The good folks over at Yahoo! are crowing about the fact that they have updated their index (the listing of documents and other files that make up their search results). Tim Mayer says:

Ensuring you find what you're looking for is the true measure of search engine quality and something we strive for every day. We measure quality in terms of RCFP – Relevance, Comprehensiveness, Freshness, and Presentation and continue to work on improving those metrics. While we're never satisfied, it is nice to see some of our efforts over the past year have been recognized – including winning the 5th annual Outstanding Search Service award from Search Engine Watch and our top position in the Search Engine Relevancy Challenge.

Of course, esoteric metrics and industry awards are not important as actual results, as Mayer himself notes. How do Yahoo! and other search engines fare?

We constructed a simple test to analyze the top three search engines' quality - a search for "martey dodoo" without quotation marks, plus signs, or boolean modifers.
Google is the most popular search engine on the Internet today, and its results show why.

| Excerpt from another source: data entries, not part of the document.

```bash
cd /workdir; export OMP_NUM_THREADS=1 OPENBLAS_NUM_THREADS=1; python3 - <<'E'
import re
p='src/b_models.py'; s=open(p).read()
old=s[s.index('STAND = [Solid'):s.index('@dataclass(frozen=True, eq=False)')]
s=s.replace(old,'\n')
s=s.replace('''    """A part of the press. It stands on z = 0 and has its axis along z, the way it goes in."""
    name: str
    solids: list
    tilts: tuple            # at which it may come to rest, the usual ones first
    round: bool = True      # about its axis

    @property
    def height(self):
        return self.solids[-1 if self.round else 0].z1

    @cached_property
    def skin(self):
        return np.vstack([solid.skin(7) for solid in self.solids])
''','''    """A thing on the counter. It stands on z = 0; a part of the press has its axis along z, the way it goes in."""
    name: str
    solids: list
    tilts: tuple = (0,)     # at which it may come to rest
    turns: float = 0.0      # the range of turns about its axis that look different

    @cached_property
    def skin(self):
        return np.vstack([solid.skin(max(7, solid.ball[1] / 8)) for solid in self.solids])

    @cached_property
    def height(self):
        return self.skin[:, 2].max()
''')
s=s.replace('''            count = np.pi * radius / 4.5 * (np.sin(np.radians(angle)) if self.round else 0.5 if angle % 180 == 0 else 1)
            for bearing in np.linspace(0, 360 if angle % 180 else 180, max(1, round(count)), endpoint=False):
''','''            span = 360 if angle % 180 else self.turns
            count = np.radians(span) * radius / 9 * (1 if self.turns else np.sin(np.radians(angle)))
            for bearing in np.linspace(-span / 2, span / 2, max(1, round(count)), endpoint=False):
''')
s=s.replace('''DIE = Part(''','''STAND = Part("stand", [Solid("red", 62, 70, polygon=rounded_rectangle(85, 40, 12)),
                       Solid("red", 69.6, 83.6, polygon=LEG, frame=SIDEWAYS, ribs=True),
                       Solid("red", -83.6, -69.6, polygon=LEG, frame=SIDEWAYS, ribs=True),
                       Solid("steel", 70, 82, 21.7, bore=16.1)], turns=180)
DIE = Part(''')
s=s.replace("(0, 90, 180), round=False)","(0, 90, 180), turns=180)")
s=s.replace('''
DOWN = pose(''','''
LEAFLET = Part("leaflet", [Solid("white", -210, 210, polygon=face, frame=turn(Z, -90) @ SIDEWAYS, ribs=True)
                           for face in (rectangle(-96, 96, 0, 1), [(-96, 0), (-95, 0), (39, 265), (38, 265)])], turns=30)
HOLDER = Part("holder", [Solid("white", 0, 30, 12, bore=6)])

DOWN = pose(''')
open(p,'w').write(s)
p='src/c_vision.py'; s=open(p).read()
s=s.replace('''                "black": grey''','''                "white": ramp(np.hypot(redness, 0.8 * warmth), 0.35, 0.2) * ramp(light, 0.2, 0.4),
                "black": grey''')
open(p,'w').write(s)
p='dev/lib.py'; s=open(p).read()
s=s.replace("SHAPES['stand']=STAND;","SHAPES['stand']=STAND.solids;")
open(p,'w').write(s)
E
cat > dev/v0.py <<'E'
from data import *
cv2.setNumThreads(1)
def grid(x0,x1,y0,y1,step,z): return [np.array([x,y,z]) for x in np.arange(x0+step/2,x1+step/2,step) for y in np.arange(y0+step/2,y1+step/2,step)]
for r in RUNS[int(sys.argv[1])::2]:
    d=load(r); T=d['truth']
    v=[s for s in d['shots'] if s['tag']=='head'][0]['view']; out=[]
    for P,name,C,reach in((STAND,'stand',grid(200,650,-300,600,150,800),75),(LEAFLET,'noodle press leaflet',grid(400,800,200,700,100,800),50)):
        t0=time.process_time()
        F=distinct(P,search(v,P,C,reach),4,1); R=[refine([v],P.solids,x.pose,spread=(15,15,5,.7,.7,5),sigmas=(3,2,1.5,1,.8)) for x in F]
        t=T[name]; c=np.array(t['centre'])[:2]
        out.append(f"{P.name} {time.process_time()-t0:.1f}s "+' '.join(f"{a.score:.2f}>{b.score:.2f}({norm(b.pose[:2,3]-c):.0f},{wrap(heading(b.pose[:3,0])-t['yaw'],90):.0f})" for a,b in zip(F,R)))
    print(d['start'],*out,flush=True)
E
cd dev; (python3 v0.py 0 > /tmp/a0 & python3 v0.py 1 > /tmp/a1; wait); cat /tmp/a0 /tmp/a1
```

It correctly identified this website as the most relevant result for "Martey Dodoo."
MSN Search results for martey dodoo
The money that Microsoft has put into developing MSN's search technology (see right) has also paid off. While previous tests were problematic, this website is currently the first result for "Martey Dodoo," as it should be. Still, MSN's assertion that we might actually be searching for information on "marty dodoo" (when such an individual does not exist) is slightly troublesome.

While links from this website are certainly among Yahoo!'s 20 billion indexed documents, they do not appear anywhere on the first ten pages of a search for "Martey Dodoo." While it is possible that there are a hundred other pages on the Internet serving more relevant, comprehensive, and fresh content about Martey Dodoo, it is highly unlikely (this is MarteyDodoo.com, after all). Considering that the vast majority of Yahoo!'s results are blog posts where Martey either commented or trackbacked, it is clear that Yahoo!'s method of determining relevant documents is suboptimal.

It does not matter if you have 20 billion documents in your index if your users cannot find the ones that they are searching for. Hopefully, Yahoo! will continue to improve the relevancy of its index as well as its size.